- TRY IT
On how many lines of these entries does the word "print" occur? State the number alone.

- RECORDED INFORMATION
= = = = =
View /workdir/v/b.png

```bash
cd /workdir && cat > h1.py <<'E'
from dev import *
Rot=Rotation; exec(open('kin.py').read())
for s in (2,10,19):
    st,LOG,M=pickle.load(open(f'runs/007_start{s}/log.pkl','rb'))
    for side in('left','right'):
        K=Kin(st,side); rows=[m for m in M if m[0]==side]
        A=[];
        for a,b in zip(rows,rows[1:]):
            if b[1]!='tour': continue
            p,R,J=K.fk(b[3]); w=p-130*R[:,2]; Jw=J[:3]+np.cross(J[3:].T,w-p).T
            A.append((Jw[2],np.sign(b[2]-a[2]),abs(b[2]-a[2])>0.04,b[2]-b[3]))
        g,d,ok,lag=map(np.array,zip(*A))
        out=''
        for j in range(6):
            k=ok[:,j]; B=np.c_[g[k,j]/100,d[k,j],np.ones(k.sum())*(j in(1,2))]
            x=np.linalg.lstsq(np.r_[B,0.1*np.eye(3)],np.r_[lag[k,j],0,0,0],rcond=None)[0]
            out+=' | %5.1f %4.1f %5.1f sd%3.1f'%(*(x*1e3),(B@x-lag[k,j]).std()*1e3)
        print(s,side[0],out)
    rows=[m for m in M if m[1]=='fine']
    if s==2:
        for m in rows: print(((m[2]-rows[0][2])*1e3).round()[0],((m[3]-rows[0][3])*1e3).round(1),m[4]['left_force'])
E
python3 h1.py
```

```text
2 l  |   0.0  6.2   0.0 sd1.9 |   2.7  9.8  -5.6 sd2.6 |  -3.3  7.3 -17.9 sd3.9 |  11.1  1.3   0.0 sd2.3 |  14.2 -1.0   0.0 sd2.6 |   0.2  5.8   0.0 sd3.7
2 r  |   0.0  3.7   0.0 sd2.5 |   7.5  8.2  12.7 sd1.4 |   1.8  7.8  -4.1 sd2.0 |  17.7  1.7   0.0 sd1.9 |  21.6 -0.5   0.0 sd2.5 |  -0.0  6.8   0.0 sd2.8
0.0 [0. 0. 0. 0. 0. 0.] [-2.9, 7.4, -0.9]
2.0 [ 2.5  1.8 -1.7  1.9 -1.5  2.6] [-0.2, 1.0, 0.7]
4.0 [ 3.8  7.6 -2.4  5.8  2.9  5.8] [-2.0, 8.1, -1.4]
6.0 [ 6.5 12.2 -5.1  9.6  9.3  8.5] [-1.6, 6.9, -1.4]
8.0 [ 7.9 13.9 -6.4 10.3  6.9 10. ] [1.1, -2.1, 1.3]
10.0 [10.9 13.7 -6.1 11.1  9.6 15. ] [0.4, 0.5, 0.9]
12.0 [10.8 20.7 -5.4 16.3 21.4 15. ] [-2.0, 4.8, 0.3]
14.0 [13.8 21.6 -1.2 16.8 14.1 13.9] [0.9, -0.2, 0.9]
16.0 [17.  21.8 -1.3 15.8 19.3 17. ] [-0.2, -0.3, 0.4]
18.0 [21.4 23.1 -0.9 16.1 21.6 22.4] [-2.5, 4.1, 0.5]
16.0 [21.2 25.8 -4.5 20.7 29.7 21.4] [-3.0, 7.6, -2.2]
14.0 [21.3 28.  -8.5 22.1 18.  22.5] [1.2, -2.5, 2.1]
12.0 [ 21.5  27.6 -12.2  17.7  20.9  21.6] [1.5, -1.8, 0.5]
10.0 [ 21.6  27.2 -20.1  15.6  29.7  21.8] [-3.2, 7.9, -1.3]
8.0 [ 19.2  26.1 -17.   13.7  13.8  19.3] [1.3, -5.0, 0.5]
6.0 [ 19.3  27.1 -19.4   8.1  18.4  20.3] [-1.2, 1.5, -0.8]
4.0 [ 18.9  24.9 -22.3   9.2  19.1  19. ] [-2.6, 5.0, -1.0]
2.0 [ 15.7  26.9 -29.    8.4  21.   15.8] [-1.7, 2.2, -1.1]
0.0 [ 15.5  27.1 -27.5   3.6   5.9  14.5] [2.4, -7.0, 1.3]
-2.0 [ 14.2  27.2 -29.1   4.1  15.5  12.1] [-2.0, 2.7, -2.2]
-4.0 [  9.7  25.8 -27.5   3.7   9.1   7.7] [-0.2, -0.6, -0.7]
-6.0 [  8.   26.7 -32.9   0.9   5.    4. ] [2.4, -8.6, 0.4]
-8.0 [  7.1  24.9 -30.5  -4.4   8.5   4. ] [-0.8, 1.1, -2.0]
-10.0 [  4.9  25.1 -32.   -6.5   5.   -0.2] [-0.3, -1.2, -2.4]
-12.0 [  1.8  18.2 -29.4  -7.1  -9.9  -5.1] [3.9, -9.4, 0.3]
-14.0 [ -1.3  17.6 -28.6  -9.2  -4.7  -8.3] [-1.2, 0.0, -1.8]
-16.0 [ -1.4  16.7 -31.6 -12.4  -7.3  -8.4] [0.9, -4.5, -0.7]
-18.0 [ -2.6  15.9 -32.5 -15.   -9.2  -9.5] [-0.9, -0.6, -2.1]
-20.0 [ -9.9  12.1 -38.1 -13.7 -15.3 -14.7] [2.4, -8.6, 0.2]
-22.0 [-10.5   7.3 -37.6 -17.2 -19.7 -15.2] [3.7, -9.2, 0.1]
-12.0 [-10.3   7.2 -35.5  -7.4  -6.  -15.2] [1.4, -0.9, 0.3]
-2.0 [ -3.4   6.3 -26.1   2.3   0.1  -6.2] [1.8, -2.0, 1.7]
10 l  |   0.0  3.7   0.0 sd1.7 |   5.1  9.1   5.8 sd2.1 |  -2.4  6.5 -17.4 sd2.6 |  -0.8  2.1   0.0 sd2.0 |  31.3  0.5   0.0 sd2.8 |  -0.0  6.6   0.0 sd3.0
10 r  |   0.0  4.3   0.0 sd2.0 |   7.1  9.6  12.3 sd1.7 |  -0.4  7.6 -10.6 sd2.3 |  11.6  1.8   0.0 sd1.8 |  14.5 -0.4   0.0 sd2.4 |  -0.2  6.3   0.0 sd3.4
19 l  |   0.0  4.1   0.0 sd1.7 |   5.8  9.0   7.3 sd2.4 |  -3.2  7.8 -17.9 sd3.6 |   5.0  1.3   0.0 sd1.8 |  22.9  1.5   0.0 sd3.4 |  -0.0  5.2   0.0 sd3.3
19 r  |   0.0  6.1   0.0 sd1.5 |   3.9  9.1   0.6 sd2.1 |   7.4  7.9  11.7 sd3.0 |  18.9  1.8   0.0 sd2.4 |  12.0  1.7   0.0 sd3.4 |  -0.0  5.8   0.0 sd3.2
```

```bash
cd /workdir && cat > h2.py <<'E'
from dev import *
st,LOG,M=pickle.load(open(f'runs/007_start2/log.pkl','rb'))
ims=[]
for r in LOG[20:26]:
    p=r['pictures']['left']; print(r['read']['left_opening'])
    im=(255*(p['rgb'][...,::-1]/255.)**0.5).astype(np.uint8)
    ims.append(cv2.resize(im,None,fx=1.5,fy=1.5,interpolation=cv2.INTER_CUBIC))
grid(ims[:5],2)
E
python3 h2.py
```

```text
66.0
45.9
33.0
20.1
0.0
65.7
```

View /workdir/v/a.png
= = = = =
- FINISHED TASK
3